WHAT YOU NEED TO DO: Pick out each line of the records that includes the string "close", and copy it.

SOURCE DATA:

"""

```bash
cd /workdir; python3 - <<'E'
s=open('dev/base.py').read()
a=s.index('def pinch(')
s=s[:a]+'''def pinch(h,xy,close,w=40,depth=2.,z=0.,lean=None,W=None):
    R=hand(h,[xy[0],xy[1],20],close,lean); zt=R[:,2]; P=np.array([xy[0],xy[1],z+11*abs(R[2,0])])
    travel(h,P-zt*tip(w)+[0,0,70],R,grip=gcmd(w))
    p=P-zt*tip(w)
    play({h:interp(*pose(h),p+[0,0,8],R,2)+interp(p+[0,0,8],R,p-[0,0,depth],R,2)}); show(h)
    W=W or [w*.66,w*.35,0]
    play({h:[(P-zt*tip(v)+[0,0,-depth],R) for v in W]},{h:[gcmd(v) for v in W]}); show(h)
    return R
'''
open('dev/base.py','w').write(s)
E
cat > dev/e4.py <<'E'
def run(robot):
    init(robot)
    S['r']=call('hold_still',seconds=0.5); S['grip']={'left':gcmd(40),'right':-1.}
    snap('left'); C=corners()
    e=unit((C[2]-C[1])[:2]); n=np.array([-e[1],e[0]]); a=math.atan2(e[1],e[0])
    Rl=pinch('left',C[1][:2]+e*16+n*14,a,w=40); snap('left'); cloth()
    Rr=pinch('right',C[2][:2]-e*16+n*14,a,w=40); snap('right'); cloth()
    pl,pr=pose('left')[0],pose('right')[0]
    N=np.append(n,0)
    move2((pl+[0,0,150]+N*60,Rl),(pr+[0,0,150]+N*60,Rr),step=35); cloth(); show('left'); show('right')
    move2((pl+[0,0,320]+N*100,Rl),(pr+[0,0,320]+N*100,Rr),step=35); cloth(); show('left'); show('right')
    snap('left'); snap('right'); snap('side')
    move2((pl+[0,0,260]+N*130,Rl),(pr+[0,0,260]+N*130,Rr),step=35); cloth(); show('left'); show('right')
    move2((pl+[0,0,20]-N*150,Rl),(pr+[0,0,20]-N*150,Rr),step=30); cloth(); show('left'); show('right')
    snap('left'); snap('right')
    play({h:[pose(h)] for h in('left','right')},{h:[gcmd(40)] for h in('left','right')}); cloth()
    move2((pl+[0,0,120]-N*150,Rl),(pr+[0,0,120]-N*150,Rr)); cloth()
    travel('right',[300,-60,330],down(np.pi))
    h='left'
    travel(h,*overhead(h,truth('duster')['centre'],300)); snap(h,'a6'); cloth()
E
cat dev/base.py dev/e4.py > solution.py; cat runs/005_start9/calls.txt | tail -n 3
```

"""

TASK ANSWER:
s=s[:a]+'''def pinch(h,xy,close,w=40,depth=2.,z=0.,lean=None,W=None):
    R=hand(h,[xy[0],xy[1],20],close,lean); zt=R[:,2]; P=np.array([xy[0],xy[1],z+11*abs(R[2,0])])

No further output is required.